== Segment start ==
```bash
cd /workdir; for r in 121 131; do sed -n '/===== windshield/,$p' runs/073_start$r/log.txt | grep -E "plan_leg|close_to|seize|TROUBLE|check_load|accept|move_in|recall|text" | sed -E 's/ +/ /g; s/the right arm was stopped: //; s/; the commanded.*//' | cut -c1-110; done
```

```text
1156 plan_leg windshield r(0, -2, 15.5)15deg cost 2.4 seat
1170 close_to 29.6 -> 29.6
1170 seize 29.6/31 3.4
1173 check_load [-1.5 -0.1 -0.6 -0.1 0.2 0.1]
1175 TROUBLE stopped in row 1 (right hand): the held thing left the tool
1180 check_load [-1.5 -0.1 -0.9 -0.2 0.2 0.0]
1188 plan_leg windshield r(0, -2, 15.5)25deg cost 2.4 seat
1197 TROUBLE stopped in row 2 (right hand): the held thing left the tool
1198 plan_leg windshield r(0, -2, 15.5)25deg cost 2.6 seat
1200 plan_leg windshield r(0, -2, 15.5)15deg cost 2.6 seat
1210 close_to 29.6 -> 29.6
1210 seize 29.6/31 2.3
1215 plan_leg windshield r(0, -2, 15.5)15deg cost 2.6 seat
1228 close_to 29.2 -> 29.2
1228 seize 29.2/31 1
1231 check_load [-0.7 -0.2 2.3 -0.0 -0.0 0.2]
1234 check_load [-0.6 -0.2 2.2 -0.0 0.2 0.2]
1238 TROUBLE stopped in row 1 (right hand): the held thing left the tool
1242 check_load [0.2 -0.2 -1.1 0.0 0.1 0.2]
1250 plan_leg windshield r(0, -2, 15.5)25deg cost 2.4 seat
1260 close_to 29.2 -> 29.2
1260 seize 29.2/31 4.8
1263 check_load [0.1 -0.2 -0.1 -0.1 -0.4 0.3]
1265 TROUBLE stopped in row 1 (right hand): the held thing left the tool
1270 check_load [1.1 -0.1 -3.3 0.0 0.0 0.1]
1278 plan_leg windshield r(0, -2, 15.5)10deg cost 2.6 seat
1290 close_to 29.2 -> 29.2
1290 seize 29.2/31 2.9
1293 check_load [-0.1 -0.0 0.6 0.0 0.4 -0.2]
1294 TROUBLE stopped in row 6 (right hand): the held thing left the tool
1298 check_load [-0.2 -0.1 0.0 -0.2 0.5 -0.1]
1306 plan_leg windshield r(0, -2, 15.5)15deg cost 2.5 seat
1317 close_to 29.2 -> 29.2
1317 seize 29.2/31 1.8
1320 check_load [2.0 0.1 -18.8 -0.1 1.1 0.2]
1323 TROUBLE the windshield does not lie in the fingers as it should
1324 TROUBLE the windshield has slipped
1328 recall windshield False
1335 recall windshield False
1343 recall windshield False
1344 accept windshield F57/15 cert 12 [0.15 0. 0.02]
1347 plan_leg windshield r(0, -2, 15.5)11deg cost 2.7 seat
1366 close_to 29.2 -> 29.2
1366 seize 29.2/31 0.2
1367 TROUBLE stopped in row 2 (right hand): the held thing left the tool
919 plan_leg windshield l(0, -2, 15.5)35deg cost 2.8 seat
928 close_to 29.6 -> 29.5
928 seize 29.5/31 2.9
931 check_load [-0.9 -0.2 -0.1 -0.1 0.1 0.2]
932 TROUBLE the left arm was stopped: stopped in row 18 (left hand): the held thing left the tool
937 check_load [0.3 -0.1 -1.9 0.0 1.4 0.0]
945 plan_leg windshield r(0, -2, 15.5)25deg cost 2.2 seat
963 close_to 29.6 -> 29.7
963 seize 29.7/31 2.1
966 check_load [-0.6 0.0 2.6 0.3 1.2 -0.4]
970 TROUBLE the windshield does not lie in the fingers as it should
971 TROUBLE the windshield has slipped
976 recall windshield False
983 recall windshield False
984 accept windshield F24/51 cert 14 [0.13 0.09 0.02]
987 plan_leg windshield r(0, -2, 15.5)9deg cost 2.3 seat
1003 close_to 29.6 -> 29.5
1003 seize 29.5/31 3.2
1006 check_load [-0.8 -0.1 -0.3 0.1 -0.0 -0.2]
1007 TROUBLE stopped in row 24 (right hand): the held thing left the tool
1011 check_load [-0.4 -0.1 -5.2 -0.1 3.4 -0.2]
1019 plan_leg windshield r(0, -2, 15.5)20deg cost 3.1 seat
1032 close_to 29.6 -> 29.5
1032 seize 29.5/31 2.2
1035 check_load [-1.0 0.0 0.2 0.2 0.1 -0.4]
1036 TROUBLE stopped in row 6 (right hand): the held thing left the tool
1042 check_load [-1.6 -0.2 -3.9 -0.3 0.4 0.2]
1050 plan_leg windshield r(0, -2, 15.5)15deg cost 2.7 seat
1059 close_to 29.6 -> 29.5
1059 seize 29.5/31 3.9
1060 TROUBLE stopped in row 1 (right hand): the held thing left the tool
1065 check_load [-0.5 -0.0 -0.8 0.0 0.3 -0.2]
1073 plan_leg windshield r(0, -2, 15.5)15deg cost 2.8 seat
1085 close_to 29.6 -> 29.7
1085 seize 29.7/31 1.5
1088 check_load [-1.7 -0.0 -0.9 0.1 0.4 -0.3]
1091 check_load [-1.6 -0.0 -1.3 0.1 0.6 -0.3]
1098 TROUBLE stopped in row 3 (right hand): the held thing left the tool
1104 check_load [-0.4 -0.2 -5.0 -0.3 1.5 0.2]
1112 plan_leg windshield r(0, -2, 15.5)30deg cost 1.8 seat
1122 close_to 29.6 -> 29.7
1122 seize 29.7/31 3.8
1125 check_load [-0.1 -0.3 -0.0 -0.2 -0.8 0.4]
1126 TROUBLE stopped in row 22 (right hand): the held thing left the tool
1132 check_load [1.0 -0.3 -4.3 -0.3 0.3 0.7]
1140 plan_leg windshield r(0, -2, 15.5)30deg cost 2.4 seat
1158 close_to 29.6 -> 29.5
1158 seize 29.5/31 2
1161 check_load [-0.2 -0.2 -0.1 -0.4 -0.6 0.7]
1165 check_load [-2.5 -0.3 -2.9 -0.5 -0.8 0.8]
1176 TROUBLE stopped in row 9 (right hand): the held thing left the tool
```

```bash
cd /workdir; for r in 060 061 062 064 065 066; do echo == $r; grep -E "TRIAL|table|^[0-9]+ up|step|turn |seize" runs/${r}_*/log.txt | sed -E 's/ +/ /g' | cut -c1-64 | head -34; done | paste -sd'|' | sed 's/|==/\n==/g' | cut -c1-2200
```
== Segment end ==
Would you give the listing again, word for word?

```bash
cd /workdir; for r in 121 131; do sed -n '/===== windshield/,$p' runs/073_start$r/log.txt | grep -E "plan_leg|close_to|seize|TROUBLE|check_load|accept|move_in|recall|text" | sed -E 's/ +/ /g; s/the right arm was stopped: //; s/; the commanded.*//' | cut -c1-110; done
```

```text
1156 plan_leg windshield r(0, -2, 15.5)15deg cost 2.4 seat
1170 close_to 29.6 -> 29.6
1170 seize 29.6/31 3.4
1173 check_load [-1.5 -0.1 -0.6 -0.1 0.2 0.1]
1175 TROUBLE stopped in row 1 (right hand): the held thing left the tool
1180 check_load [-1.5 -0.1 -0.9 -0.2 0.2 0.0]
1188 plan_leg windshield r(0, -2, 15.5)25deg cost 2.4 seat
1197 TROUBLE stopped in row 2 (right hand): the held thing left the tool
1198 plan_leg windshield r(0, -2, 15.5)25deg cost 2.6 seat
1200 plan_leg windshield r(0, -2, 15.5)15deg cost 2.6 seat
1210 close_to 29.6 -> 29.6
1210 seize 29.6/31 2.3
1215 plan_leg windshield r(0, -2, 15.5)15deg cost 2.6 seat
1228 close_to 29.2 -> 29.2
1228 seize 29.2/31 1
1231 check_load [-0.7 -0.2 2.3 -0.0 -0.0 0.2]
1234 check_load [-0.6 -0.2 2.2 -0.0 0.2 0.2]
1238 TROUBLE stopped in row 1 (right hand): the held thing left the tool
1242 check_load [0.2 -0.2 -1.1 0.0 0.1 0.2]
1250 plan_leg windshield r(0, -2, 15.5)25deg cost 2.4 seat
1260 close_to 29.2 -> 29.2
1260 seize 29.2/31 4.8
1263 check_load [0.1 -0.2 -0.1 -0.1 -0.4 0.3]
1265 TROUBLE stopped in row 1 (right hand): the held thing left the tool
1270 check_load [1.1 -0.1 -3.3 0.0 0.0 0.1]
1278 plan_leg windshield r(0, -2, 15.5)10deg cost 2.6 seat
1290 close_to 29.2 -> 29.2
1290 seize 29.2/31 2.9
1293 check_load [-0.1 -0.0 0.6 0.0 0.4 -0.2]
1294 TROUBLE stopped in row 6 (right hand): the held thing left the tool
1298 check_load [-0.2 -0.1 0.0 -0.2 0.5 -0.1]
1306 plan_leg windshield r(0, -2, 15.5)15deg cost 2.5 seat
1317 close_to 29.2 -> 29.2
1317 seize 29.2/31 1.8
1320 check_load [2.0 0.1 -18.8 -0.1 1.1 0.2]
1323 TROUBLE the windshield does not lie in the fingers as it should
1324 TROUBLE the windshield has slipped
1328 recall windshield False
1335 recall windshield False
1343 recall windshield False
1344 accept windshield F57/15 cert 12 [0.15 0. 0.02]
1347 plan_leg windshield r(0, -2, 15.5)11deg cost 2.7 seat
1366 close_to 29.2 -> 29.2
1366 seize 29.2/31 0.2
1367 TROUBLE stopped in row 2 (right hand): the held thing left the tool
919 plan_leg windshield l(0, -2, 15.5)35deg cost 2.8 seat
928 close_to 29.6 -> 29.5
928 seize 29.5/31 2.9
931 check_load [-0.9 -0.2 -0.1 -0.1 0.1 0.2]
932 TROUBLE the left arm was stopped: stopped in row 18 (left hand): the held thing left the tool
937 check_load [0.3 -0.1 -1.9 0.0 1.4 0.0]
945 plan_leg windshield r(0, -2, 15.5)25deg cost 2.2 seat
963 close_to 29.6 -> 29.7
963 seize 29.7/31 2.1
966 check_load [-0.6 0.0 2.6 0.3 1.2 -0.4]
970 TROUBLE the windshield does not lie in the fingers as it should
971 TROUBLE the windshield has slipped
976 recall windshield False
983 recall windshield False
984 accept windshield F24/51 cert 14 [0.13 0.09 0.02]
987 plan_leg windshield r(0, -2, 15.5)9deg cost 2.3 seat
1003 close_to 29.6 -> 29.5
1003 seize 29.5/31 3.2
1006 check_load [-0.8 -0.1 -0.3 0.1 -0.0 -0.2]
1007 TROUBLE stopped in row 24 (right hand): the held thing left the tool
1011 check_load [-0.4 -0.1 -5.2 -0.1 3.4 -0.2]
1019 plan_leg windshield r(0, -2, 15.5)20deg cost 3.1 seat
1032 close_to 29.6 -> 29.5
1032 seize 29.5/31 2.2
1035 check_load [-1.0 0.0 0.2 0.2 0.1 -0.4]
1036 TROUBLE stopped in row 6 (right hand): the held thing left the tool
1042 check_load [-1.6 -0.2 -3.9 -0.3 0.4 0.2]
1050 plan_leg windshield r(0, -2, 15.5)15deg cost 2.7 seat
1059 close_to 29.6 -> 29.5
1059 seize 29.5/31 3.9
1060 TROUBLE stopped in row 1 (right hand): the held thing left the tool
1065 check_load [-0.5 -0.0 -0.8 0.0 0.3 -0.2]
1073 plan_leg windshield r(0, -2, 15.5)15deg cost 2.8 seat
1085 close_to 29.6 -> 29.7
1085 seize 29.7/31 1.5
1088 check_load [-1.7 -0.0 -0.9 0.1 0.4 -0.3]
1091 check_load [-1.6 -0.0 -1.3 0.1 0.6 -0.3]
1098 TROUBLE stopped in row 3 (right hand): the held thing left the tool
1104 check_load [-0.4 -0.2 -5.0 -0.3 1.5 0.2]
1112 plan_leg windshield r(0, -2, 15.5)30deg cost 1.8 seat
1122 close_to 29.6 -> 29.7
1122 seize 29.7/31 3.8
1125 check_load [-0.1 -0.3 -0.0 -0.2 -0.8 0.4]
1126 TROUBLE stopped in row 22 (right hand): the held thing left the tool
1132 check_load [1.0 -0.3 -4.3 -0.3 0.3 0.7]
1140 plan_leg windshield r(0, -2, 15.5)30deg cost 2.4 seat
1158 close_to 29.6 -> 29.5
1158 seize 29.5/31 2
1161 check_load [-0.2 -0.2 -0.1 -0.4 -0.6 0.7]
1165 check_load [-2.5 -0.3 -2.9 -0.5 -0.8 0.8]
1176 TROUBLE stopped in row 9 (right hand): the held thing left the tool
```

```bash
cd /workdir; for r in 060 061 062 064 065 066; do echo == $r; grep -E "TRIAL|table|^[0-9]+ up|step|turn |seize" runs/${r}_*/log.txt | sed -E 's/ +/ /g' | cut -c1-64 | head -34; done | paste -sd'|' | sed 's/|==/\n==/g' | cut -c1-2200
```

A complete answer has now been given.